Operation Smile is an international children's medical charity that provides free reconstructive surgery to children born with a cleft by enlisting the help of doctors and other medical professionals, along with donations from individuals and organizations such as the Church, alike.

In his keynote remarks, Presiding Bishop H. David Burton spoke of the Church's ongoing partnership with Operation Smile. Countless lives, he said, have been blessed through the combined efforts and generosity of members and many others.

"Caring hearts can do marvelous things...to enhance the lives of our Heavenly Father's children throughout the world."

Bishop Burton also highlighted of the diverse initiatives that define LDS Humanitarian Services:

A musical number is performed during Operation Smile's 5th annual Breakfast of Smiles in Salt Lake City  Tuesday, Sept. 20, 2011.
A musical number is performed during Operation Smile's 5th annual Breakfast of Smiles in Salt Lake City Tuesday, Sept. 20, 2011. Photo: Jeffrey D. Allred, Deseret News

— Through LDS Humanitarian Services' clean water initiative, some 780,000 people will enjoy new sources of clean water this year. Some 7 million have benefited from the water initiative over the past decade.

— Thousands of medical professionals will receive neonatal resuscitation techniques that will save the lives of sick infants.

— Some 40,000 people will enjoy enhanced eyesight this year through the Church's vision initiative.

— Tens of thousands of disabled people throughout the world will receive donated wheelchairs, resulting in increased mobility and independence.

— And some 20,000 families this year will be eating more nutritious meals thanks to a food production initiative designed to improve diets.

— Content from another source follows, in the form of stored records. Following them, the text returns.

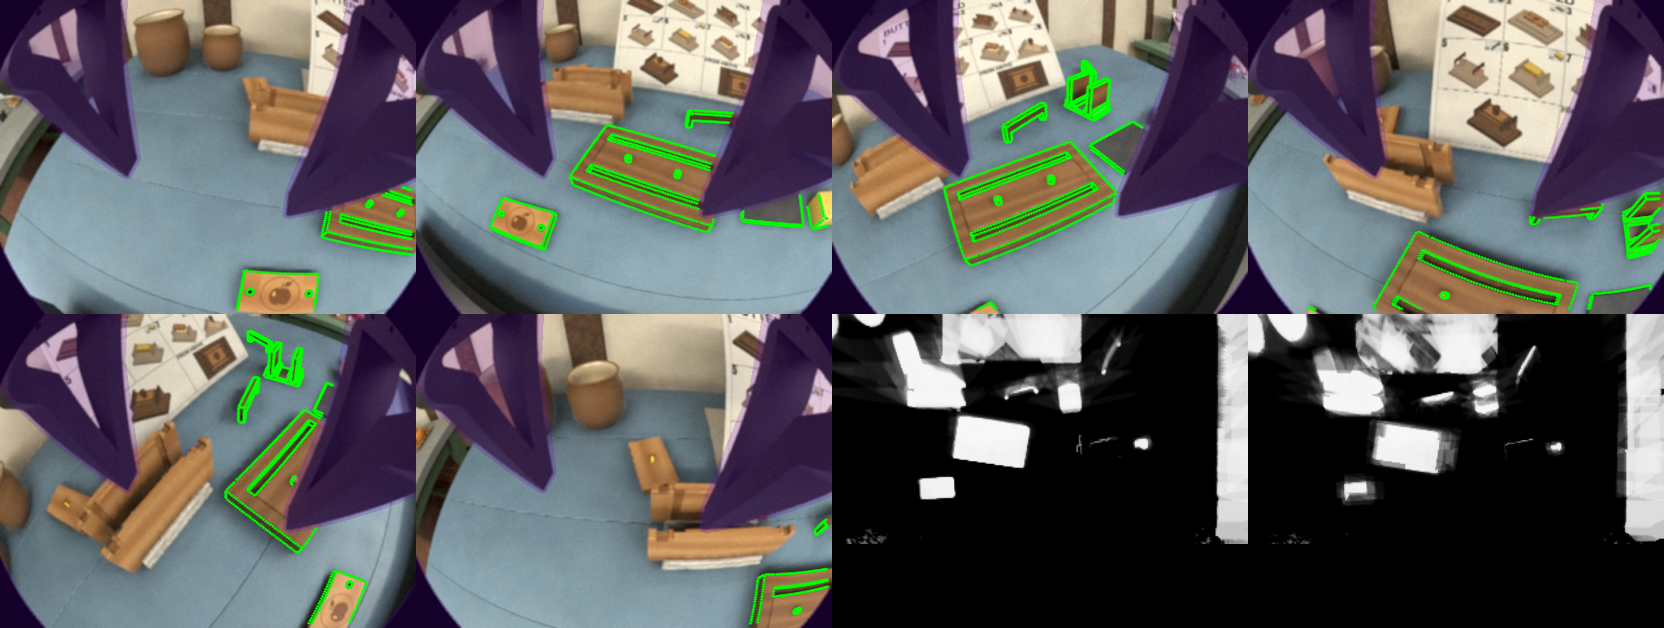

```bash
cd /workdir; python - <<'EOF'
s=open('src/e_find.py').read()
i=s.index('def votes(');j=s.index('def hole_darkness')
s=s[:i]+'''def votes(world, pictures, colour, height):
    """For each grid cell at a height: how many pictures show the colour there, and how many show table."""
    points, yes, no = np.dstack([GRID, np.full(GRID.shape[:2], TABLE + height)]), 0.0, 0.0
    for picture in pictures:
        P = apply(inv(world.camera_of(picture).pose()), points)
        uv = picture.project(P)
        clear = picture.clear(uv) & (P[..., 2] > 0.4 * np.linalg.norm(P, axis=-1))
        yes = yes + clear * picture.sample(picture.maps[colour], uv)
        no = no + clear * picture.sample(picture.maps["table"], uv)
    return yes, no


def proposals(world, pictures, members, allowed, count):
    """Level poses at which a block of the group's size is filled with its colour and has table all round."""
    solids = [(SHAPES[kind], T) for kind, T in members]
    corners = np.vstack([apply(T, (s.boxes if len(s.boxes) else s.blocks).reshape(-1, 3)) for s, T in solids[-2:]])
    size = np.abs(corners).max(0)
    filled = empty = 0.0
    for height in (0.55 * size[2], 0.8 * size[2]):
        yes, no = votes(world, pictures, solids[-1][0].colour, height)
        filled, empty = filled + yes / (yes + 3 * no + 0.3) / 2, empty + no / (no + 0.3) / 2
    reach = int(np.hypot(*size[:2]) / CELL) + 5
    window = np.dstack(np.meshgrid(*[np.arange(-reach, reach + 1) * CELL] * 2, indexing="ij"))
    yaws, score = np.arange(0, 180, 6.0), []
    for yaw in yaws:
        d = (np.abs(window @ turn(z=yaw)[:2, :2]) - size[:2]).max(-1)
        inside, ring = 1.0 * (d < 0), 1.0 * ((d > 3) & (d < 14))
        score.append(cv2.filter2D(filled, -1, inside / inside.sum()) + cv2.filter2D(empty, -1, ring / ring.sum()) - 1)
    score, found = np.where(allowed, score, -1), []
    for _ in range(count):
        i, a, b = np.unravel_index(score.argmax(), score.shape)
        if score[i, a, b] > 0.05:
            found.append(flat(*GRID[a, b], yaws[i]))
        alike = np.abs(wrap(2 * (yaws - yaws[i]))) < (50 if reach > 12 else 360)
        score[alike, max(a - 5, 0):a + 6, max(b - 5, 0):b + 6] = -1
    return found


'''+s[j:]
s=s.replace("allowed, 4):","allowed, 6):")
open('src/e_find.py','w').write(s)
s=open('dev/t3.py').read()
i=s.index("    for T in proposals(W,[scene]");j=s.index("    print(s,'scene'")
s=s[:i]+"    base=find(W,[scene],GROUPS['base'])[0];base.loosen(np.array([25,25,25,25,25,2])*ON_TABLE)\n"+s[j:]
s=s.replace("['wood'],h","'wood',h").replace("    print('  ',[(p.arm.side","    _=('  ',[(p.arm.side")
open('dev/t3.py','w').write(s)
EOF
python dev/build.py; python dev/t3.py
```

Bishop H. David Burton of  The Church of Jesus Christ of Latter-day Saints speaks during Operation Smile's 5th annual Breakfast of Smiles in Salt Lake City  Tuesday, Sept. 20, 2011.
Bishop H. David Burton of The Church of Jesus Christ of Latter-day Saints speaks during Operation Smile's 5th annual Breakfast of Smiles in Salt Lake City Tuesday, Sept. 20, 2011. Photo: Jeffrey D. Allred, Deseret News

Bishop Burton said the Latter-day Saint community stands ready to help and saluted the efforts of the Operation Smile.

"Thank you for your marvelous support of this outstanding organization that blesses the lives of so many," he said.

The Presiding Bishop concluded his remarks by screening a video highlighting the many people across the globe who are served by the diverse initiatives of LDS Humanitarian Services.

The Little Heroes Foundation was the title sponsor for the breakfast. Little Heroes was founded in 2007 by former BYU basketball star and pro player Travis Hansen and his wife, LaRee, to assist children in need in Russia and around the world. The Hansens have witnessed the power of generosity and humanitarian service.

"Any donation, big or small, can go a long way to change a child's life," said Brother Hansen, a returned missionary.

Dr. Bill Magee, the cofounder and executive chairman of Operation Smile, said Utah and the Church have played a pivotal role in the organization's success. He paid tribute to the Church and its members for their generosity and good will.

"No child in this world should live without dignity, and with people like you they will have a chance. God bless you," he said.

Chadleen Alberth-Lacdo-o, from the Philippines and born with a cleft, sings during Operation Smile's 5th annual Breakfast of Smiles in Salt Lake City  Tuesday, Sept. 20, 2011.
Chadleen Alberth-Lacdo-o, from the Philippines and born with a cleft, sings during Operation Smile's 5th annual Breakfast of Smiles in Salt Lake City Tuesday, Sept. 20, 2011. Photo: Jeffrey D. Allred, Deseret News

Sixteen-year-old singer Chadleen Alberth-Lacdo-o performed at Tuesday's event. Chadleen knows well the impact of Operation Smile. The native of Cebu, Philippines, was born with a cleft palate. As a little girl she dreamed of being a great singer even as she endured the taunts of others.

"I used to have a horrible life," she said. "I was teased by everybody...I had not confidence in myself."

Her life changed forever when doctors and nurses on an Operation Smile mission to Cebu repaired her cleft. As a teenager, Chadleen has performed on television has been featured in several newspapers. She relishes her opportunities to showcase her talents while enjoying "a normal life."